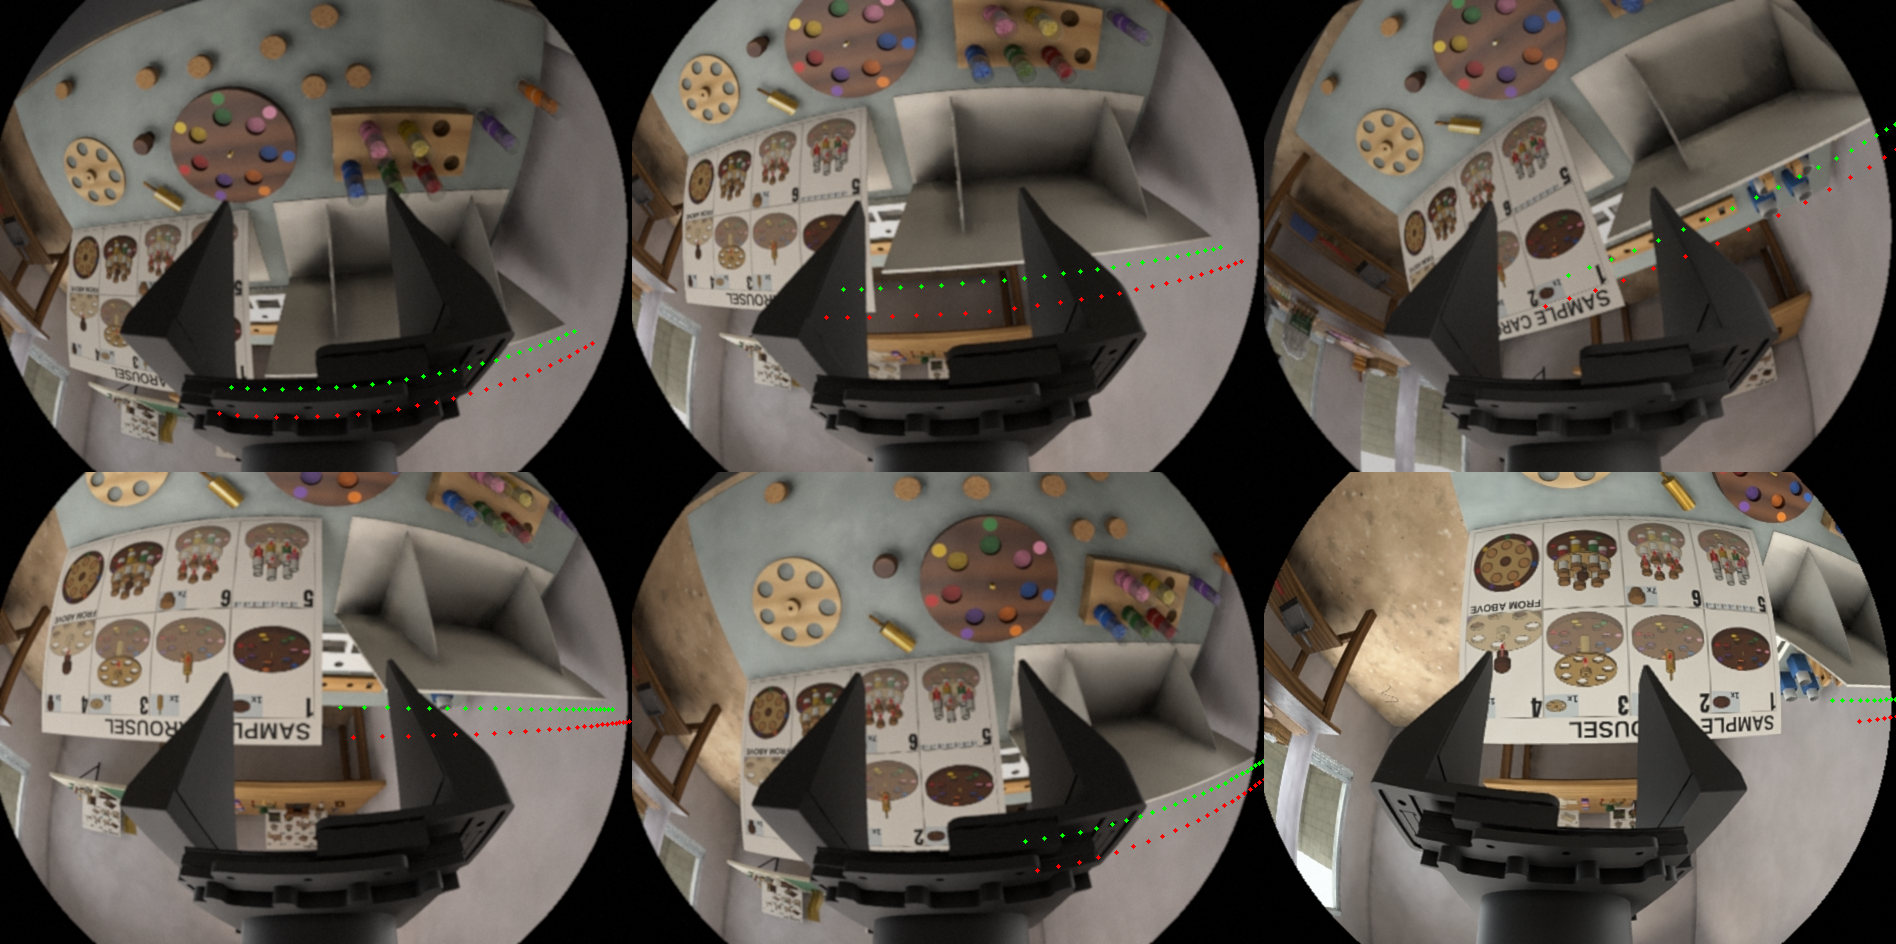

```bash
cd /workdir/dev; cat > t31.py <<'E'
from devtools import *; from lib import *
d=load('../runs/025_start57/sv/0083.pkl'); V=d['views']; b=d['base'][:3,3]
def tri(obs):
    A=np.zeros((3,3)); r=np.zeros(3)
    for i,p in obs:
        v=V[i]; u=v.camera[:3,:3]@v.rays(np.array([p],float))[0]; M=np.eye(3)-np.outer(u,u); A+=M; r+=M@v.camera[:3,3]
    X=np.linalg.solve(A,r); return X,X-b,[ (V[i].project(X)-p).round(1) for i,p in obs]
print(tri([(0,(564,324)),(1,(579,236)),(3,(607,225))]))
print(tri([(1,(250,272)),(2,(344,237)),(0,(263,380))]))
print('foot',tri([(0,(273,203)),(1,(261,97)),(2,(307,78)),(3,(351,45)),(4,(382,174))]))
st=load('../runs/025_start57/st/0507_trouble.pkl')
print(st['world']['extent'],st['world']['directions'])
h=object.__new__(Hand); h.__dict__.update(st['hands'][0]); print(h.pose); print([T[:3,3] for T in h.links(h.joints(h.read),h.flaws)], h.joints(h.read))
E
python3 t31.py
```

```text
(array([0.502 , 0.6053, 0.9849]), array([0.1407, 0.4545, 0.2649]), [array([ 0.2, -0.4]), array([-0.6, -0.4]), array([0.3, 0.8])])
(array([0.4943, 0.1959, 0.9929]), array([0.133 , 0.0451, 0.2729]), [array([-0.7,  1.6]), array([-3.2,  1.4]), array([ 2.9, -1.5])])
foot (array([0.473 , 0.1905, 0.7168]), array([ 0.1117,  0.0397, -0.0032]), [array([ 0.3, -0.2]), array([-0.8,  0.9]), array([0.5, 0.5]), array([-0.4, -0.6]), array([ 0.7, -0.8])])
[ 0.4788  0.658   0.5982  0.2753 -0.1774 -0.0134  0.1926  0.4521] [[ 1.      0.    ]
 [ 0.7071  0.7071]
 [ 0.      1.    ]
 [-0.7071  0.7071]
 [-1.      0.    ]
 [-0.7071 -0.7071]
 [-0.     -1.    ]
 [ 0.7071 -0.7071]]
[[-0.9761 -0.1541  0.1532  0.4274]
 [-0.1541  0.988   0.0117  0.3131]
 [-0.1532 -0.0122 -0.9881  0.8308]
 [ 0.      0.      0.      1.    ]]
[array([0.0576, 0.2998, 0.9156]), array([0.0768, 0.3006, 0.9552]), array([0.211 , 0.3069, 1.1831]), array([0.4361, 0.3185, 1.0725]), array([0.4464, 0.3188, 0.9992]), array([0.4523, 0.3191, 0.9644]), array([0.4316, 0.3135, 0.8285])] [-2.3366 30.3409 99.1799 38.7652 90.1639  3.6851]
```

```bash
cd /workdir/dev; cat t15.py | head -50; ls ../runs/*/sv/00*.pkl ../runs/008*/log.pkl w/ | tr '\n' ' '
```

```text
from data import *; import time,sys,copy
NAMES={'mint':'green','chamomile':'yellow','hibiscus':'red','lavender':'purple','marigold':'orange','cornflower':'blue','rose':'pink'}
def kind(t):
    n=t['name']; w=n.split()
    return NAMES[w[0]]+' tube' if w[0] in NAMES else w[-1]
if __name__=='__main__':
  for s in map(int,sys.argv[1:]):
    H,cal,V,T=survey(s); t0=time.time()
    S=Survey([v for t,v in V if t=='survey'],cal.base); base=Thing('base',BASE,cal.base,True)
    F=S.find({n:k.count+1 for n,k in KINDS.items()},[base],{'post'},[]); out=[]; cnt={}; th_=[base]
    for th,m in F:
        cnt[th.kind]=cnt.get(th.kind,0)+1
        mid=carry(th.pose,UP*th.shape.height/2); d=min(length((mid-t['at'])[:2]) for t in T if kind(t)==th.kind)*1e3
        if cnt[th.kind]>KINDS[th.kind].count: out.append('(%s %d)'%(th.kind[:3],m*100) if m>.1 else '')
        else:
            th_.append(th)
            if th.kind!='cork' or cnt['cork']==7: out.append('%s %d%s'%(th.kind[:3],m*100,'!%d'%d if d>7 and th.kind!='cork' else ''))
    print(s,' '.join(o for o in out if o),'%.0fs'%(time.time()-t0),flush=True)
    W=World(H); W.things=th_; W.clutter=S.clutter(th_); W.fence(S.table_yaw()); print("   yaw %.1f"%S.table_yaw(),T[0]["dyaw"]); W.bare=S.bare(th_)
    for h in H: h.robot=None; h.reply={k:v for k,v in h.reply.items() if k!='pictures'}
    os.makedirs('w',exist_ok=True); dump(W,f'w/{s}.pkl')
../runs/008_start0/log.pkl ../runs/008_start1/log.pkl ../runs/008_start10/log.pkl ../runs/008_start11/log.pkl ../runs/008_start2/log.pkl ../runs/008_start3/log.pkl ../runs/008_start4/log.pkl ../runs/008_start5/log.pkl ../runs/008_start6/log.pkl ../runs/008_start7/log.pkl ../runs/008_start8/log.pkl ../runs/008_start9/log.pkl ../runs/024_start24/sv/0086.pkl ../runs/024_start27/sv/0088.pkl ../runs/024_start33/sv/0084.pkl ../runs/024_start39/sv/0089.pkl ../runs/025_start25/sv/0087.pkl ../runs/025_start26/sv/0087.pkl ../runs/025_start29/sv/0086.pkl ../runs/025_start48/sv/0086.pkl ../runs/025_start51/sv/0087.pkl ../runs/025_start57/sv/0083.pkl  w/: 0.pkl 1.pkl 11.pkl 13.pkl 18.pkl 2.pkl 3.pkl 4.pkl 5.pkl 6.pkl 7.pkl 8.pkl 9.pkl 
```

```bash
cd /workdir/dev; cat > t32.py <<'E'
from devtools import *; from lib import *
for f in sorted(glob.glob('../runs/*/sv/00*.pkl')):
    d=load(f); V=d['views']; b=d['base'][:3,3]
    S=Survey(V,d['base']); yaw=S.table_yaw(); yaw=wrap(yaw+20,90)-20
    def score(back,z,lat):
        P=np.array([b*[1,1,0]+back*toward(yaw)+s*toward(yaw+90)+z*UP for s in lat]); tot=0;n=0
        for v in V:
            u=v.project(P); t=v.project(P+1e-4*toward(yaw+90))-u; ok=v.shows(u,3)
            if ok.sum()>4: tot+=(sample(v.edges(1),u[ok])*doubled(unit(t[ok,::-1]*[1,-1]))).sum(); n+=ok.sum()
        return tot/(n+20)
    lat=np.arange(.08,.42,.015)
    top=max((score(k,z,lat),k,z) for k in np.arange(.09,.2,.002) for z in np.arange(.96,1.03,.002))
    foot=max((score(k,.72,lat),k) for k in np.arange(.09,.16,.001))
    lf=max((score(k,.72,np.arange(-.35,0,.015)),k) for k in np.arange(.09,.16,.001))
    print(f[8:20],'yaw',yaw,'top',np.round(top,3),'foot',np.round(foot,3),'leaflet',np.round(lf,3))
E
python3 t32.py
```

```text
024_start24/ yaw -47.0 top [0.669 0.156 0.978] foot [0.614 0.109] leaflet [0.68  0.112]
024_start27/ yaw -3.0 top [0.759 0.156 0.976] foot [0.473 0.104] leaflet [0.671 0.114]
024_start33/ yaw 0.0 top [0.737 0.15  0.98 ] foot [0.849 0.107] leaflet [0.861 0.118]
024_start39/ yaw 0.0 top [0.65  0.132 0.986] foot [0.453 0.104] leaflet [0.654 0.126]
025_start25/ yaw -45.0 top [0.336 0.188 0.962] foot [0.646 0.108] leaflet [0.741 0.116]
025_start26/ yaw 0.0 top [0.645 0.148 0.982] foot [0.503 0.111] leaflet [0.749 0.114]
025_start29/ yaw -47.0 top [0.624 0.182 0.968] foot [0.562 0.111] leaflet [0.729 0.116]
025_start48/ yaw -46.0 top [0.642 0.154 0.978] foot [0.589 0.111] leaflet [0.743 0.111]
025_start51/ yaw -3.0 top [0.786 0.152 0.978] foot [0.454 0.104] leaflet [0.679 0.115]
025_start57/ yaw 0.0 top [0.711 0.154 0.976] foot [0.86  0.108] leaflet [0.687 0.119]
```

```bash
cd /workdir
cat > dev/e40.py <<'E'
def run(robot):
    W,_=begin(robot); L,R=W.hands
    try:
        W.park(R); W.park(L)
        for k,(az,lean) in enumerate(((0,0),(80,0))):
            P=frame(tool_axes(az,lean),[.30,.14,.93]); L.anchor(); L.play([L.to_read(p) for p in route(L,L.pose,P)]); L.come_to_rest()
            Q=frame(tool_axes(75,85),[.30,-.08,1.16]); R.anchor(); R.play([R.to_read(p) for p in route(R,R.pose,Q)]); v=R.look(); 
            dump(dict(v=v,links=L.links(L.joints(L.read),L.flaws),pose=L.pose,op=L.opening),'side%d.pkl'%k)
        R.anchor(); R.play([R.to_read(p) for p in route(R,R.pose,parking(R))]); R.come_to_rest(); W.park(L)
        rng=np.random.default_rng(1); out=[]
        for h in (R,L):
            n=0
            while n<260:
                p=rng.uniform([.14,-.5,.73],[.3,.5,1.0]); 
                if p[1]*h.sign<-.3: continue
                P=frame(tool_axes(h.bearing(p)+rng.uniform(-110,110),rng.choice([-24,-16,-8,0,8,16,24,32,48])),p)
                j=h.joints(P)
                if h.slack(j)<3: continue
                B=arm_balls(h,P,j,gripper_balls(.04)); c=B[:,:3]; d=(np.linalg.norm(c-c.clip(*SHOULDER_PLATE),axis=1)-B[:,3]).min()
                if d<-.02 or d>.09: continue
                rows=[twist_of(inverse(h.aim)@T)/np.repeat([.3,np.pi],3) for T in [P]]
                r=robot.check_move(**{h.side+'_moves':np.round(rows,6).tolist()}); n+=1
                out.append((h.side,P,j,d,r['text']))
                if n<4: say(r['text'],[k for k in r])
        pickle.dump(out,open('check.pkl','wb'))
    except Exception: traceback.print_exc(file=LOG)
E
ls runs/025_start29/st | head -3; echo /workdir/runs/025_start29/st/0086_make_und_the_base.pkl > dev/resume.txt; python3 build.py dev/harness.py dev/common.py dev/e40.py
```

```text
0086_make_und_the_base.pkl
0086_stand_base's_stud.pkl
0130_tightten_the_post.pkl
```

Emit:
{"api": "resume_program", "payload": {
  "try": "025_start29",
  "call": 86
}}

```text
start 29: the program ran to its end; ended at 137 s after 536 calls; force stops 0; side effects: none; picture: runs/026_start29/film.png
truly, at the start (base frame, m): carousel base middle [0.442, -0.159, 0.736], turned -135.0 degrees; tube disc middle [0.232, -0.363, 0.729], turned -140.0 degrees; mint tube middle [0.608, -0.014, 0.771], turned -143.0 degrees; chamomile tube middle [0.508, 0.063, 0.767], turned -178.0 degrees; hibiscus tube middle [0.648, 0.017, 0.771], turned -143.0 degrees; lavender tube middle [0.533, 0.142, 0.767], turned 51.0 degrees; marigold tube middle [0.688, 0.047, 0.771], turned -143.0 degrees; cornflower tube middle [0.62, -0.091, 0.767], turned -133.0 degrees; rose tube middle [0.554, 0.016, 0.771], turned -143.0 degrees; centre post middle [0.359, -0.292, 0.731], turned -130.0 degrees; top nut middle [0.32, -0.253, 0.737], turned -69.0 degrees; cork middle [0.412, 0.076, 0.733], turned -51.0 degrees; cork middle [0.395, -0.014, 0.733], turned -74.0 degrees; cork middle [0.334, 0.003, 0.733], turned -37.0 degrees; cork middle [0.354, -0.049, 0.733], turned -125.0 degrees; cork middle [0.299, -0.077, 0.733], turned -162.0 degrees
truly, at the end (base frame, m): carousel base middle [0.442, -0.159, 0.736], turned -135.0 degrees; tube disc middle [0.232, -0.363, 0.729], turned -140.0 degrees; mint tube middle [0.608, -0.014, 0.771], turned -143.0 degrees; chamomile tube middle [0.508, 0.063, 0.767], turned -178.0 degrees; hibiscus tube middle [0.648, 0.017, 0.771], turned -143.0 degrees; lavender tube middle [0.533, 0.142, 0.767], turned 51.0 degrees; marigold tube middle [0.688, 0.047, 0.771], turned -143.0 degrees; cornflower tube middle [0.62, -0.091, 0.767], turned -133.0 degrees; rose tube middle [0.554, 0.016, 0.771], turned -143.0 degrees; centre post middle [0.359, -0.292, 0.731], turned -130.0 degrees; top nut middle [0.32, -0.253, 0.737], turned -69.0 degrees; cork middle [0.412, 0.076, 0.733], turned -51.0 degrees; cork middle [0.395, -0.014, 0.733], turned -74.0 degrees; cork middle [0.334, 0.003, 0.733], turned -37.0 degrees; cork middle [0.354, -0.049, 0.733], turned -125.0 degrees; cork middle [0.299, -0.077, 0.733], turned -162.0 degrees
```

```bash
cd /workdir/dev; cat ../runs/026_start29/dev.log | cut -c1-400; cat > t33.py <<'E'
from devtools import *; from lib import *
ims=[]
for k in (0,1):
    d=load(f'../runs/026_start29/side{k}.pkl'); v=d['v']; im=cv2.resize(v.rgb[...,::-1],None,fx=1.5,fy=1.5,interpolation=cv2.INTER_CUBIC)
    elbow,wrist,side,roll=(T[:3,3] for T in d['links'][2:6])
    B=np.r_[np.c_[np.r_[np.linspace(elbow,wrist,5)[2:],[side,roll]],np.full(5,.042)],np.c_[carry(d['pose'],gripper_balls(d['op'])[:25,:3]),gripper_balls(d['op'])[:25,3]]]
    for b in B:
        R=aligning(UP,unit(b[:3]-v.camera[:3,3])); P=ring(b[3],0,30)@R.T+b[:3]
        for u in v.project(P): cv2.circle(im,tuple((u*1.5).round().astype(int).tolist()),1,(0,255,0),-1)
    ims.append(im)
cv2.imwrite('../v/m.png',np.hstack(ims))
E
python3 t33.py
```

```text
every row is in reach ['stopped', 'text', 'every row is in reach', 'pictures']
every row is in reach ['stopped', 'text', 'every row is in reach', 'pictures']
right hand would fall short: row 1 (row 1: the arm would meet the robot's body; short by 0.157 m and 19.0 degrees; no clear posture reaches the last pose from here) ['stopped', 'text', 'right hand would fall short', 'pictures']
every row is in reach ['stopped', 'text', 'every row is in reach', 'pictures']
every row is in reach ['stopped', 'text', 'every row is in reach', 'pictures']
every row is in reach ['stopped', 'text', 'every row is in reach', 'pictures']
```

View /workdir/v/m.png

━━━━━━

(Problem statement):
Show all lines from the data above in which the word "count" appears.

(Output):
    F=S.find({n:k.count+1 for n,k in KINDS.items()},[base],{'post'},[]); out=[]; cnt={}; th_=[base]
        if cnt[th.kind]>KINDS[th.kind].count: out.append('(%s %d)'%(th.kind[:3],m*100) if m>.1 else '')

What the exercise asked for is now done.